Detection of tectonic and volcanic deformation as anomalies in InSAR:
deep-learning tailored to differential data
Abstract
There are now more interferograms being generated from global satellite
radar datasets than can be assessed by hand. The reliable, automatic
detection of true displacement from these data is therefore critical,
both for monitoring deformation related to geohazards and understanding
solid earth processes. We discuss improvements to an unsupervised, event
agnostic method for automatically detecting deformation in unwrapped
interferograms. We use an anomaly detection framework that recognises
any deformation as “anomalies” by learning the ‘typical’

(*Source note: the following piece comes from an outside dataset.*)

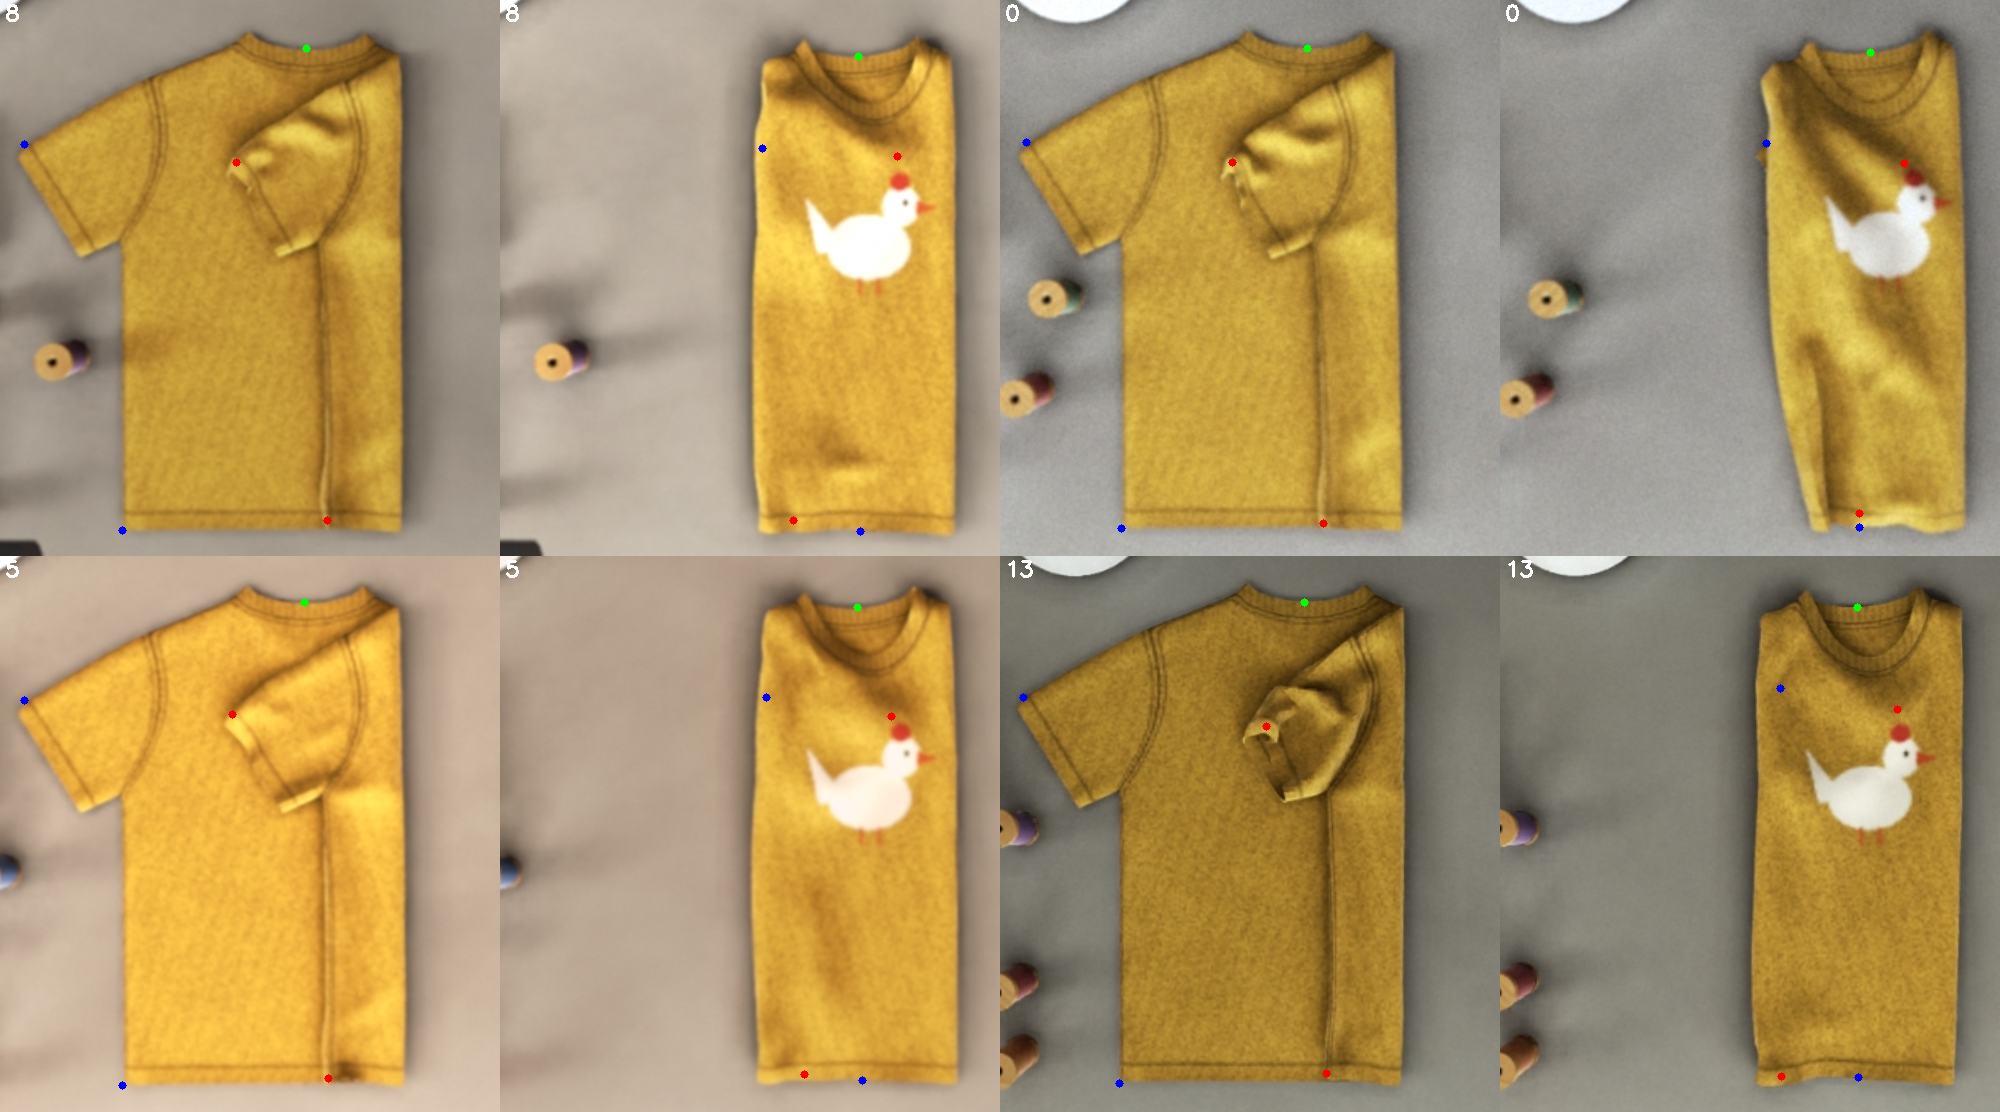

spatio-temporal pattern of atmospheric and other noise in sequences of
interferograms. Here, we present developments to our prototype model,
ALADDIn (Autoencoder-LSTM based Anomaly Detector of Deformation in
InSAR) using (1) a self-attention training technique to exploit
redundancy in interferogram networks to capture the temporal structure
of signals and (2) the addition of synthetic data for training. We
evaluate the impact of these developments using two geophysical
scenarios: (1) the detection of the same M_w 5.7 earthquake used to
test our original model (20.03.2019, south-west Turkey), (2) the
persistent uplift of Domoyu volcano (17.05.2017 to 14.12.2018,
Argentina). We make a quantitative evaluation of the performance of our
method using synthetic test data and find that for peak displacements
exceeding a few cm and of length-scale greater than a few hundred
metres, overall detection accuracy is 80 to 90%.